Kerry is also going to improve education. Every presidential candidate has to promise to improve education. Kerry couldn’t come up with anything new on education. This is somewhate of a liability; coming up with new ideas, particularly if you’re running against an incumbent, is much safer, because by the time they fail you will already be in office. Therefore, Kerry used the Democratic standby: Whatever the problem, throw money at it. The New National Education Trust Fund has to work; it’s expensive. The second part of his education-improvement plan is to make sure that “our schools focus on teaching high standards to all children.” That is his educational plan, in its entirety. I am not making this up. I suppose his theory is: If you can’t see ’em, you can’t question ’em.
Kerry apparently read somewhere that if you’re going to run for president you’re supposed to have something called “foreign policy,” but he never figured out quite what that was. So he put together a bunch of impressive-sounding words. He wants “a bold progressive internationalism that focuses not just on the immediate and imminent, but insidious dangers . . . ” Glad to know that, Johnny. That really cleared things up. Then Kerry continues, criticizing Bush for doing “too little” rather than “too much in the War on Terror,” but then condemns Bush’s “doctrine of unilateral preemption.” In Kerry’s defense, though, the whole international diplomacy thing is pretty confusing. The U.N. shenanigans happened a while ago, and Kerry did not know he was going to be tested on it later. The other important part of Kerry’s foreign policy is that Kerry has fought in a war. This is also the justification for handing out commercial pilot’s licenses to people who accumulate enough frequent-flyer miles.
Given what a spectacular platform he has, it is quite unfortunate that Kerry does not know which states he is supposed to be visiting. He seems to be spending a lot of time in California and Louisiana, for example. California is rather an odd choice. True, it isn’t entirely predictable; it usually goes Democratic, but it can go Republican if there’s a national landslide. The problem is that California is useless. If Kerry is in danger of losing California, it won’t be enough to save him, and if California is enough to save Kerry, he won’t be in danger of losing it. Louisiana is also an odd choice, because it is a Republican stronghold, and Bush currently has a 20-point lead.

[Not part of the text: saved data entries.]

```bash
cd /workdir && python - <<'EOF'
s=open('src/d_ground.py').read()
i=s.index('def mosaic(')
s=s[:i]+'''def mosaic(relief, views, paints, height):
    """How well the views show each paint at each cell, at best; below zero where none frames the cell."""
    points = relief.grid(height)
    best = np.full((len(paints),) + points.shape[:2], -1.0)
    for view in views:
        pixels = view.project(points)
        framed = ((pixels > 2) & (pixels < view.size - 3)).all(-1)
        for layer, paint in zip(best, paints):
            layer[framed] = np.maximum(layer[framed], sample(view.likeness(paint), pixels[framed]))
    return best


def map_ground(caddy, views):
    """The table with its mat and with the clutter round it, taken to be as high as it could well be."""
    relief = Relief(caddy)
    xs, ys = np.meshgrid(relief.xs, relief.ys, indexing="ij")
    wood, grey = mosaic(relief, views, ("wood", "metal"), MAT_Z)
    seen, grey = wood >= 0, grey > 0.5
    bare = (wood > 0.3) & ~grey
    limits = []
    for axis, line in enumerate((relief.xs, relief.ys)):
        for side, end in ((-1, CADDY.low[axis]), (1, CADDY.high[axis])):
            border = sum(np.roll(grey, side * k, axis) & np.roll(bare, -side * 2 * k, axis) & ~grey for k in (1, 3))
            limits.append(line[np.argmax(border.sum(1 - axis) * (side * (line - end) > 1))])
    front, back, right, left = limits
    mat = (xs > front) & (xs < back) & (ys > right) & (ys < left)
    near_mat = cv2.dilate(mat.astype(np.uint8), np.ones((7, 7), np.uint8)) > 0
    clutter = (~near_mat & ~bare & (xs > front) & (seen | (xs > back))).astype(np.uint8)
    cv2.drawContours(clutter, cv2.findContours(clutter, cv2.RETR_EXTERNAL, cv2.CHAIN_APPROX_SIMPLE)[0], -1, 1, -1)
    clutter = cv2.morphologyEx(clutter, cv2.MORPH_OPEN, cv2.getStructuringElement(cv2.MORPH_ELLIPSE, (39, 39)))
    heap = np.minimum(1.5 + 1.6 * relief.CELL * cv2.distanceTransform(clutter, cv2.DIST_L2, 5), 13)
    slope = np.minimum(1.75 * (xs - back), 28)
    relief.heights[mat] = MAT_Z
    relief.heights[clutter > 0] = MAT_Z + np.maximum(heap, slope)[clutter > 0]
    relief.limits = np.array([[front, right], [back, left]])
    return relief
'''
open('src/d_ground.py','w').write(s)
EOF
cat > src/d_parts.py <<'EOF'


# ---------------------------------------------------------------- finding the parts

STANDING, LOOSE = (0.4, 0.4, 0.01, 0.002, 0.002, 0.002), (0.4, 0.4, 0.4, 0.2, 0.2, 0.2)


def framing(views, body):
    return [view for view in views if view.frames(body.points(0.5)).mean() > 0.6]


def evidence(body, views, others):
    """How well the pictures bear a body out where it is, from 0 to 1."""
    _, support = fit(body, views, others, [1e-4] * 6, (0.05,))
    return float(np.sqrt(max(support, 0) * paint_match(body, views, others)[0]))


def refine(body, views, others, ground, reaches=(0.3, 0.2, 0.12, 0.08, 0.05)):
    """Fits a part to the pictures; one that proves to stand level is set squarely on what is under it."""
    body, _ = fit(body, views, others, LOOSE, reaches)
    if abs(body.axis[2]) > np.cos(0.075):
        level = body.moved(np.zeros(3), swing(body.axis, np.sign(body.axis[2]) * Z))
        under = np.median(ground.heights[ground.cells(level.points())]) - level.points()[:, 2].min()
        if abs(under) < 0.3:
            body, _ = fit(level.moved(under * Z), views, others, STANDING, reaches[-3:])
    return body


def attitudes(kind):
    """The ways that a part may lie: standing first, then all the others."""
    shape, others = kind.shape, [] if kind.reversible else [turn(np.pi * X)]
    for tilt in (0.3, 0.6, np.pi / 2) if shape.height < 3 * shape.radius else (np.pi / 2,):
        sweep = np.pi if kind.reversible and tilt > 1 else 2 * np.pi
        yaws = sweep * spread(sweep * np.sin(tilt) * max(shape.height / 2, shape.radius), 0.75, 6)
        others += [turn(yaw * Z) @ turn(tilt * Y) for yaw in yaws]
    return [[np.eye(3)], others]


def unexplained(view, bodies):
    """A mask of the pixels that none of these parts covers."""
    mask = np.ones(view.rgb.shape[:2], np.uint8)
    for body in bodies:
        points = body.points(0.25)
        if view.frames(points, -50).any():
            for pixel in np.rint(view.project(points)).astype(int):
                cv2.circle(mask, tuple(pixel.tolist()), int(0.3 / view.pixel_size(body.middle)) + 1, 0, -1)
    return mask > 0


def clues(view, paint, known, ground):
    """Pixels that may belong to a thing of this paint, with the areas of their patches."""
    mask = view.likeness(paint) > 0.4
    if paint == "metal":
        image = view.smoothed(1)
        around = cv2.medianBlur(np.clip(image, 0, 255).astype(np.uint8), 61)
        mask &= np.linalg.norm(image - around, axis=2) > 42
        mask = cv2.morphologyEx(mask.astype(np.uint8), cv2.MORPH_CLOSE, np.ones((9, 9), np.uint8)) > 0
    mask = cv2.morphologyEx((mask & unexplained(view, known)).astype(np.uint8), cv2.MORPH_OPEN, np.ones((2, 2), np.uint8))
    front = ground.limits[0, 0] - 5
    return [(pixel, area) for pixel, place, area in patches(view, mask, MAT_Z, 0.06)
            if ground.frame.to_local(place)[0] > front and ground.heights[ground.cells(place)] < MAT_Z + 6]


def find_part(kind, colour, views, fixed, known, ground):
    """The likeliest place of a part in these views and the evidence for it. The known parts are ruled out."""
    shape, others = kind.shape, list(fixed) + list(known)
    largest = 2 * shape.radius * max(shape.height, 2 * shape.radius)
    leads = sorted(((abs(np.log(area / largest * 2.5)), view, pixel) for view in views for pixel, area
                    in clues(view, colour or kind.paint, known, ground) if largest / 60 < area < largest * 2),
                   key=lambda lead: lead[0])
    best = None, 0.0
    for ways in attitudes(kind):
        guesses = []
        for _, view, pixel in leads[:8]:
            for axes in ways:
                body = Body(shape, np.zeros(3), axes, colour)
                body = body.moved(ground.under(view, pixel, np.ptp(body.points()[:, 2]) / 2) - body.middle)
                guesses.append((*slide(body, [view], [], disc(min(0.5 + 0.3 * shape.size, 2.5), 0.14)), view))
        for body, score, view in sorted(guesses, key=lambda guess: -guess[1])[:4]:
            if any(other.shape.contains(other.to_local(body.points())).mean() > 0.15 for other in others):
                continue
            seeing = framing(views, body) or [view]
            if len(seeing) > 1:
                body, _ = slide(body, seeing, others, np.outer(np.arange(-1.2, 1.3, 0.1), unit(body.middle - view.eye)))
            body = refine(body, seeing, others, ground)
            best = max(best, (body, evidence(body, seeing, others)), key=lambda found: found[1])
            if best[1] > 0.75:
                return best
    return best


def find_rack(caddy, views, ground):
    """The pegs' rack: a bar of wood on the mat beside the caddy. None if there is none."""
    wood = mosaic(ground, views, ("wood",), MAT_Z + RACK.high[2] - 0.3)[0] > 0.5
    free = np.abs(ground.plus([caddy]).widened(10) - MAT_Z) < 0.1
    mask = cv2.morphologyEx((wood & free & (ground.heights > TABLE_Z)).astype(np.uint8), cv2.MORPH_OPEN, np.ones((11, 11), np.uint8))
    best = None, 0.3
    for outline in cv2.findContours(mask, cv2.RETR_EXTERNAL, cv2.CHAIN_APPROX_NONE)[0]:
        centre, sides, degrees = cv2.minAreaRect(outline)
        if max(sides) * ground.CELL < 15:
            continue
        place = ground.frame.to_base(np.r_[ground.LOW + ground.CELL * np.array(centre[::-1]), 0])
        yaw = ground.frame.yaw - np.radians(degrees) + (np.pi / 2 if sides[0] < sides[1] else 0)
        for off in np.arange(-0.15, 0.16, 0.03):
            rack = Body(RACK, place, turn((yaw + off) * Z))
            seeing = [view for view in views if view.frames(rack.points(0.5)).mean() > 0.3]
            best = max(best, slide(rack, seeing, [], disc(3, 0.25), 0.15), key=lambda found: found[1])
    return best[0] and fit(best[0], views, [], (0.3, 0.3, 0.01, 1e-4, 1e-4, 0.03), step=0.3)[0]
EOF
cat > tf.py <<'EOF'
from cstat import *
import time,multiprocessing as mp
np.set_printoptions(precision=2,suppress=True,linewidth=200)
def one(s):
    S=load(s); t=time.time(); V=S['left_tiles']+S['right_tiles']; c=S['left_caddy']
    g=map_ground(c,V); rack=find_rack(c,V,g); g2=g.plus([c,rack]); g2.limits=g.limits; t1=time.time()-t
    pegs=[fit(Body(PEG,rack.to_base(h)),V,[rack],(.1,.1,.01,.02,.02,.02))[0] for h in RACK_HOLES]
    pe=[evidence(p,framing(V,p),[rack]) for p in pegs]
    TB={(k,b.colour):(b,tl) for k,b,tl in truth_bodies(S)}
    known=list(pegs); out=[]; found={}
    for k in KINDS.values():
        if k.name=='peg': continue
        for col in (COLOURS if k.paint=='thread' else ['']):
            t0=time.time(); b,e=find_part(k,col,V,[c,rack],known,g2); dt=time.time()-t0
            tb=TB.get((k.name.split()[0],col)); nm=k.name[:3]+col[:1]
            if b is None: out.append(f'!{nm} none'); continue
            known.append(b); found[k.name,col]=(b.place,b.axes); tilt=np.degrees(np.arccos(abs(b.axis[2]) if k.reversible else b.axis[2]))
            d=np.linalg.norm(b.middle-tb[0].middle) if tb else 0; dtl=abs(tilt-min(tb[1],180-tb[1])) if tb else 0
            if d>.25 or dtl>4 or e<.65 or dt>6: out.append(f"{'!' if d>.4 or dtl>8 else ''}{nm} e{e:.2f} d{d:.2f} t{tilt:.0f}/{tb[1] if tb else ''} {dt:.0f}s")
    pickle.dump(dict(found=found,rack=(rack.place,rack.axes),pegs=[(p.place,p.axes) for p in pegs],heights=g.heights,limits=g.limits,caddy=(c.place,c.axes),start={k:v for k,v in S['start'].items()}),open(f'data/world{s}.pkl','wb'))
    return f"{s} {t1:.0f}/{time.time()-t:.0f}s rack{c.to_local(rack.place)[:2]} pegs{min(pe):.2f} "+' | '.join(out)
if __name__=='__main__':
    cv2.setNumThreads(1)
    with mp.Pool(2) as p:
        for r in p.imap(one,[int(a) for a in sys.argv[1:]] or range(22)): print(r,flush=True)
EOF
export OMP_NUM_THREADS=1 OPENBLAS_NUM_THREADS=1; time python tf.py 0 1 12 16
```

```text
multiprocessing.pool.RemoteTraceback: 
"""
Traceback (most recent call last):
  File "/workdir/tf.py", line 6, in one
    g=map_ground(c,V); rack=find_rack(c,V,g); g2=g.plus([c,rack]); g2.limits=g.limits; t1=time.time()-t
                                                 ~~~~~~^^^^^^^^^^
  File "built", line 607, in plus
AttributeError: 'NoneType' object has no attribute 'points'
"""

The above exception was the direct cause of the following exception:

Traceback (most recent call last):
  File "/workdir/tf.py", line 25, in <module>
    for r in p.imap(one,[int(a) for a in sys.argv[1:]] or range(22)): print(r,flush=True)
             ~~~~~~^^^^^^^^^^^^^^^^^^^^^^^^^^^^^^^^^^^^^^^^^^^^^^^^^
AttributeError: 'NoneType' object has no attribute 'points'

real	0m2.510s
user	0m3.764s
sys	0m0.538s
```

If I haven’t yet convinced you to vote for Kerry, I have one last thing that may change your mind. In ‘Nam, Kerry suffered war injuries for our country. Here is a description of one injury for which he received a purple heart, as told by Louis Letson, the doctor who treated Kerry, and reported by National Review: “Some of his crew confided that Kerry had fired a mortar round at close range to some rocks on shore I simply removed the piece of metal by lifting it out of the skin with forceps The wound was covered with a band-aid.”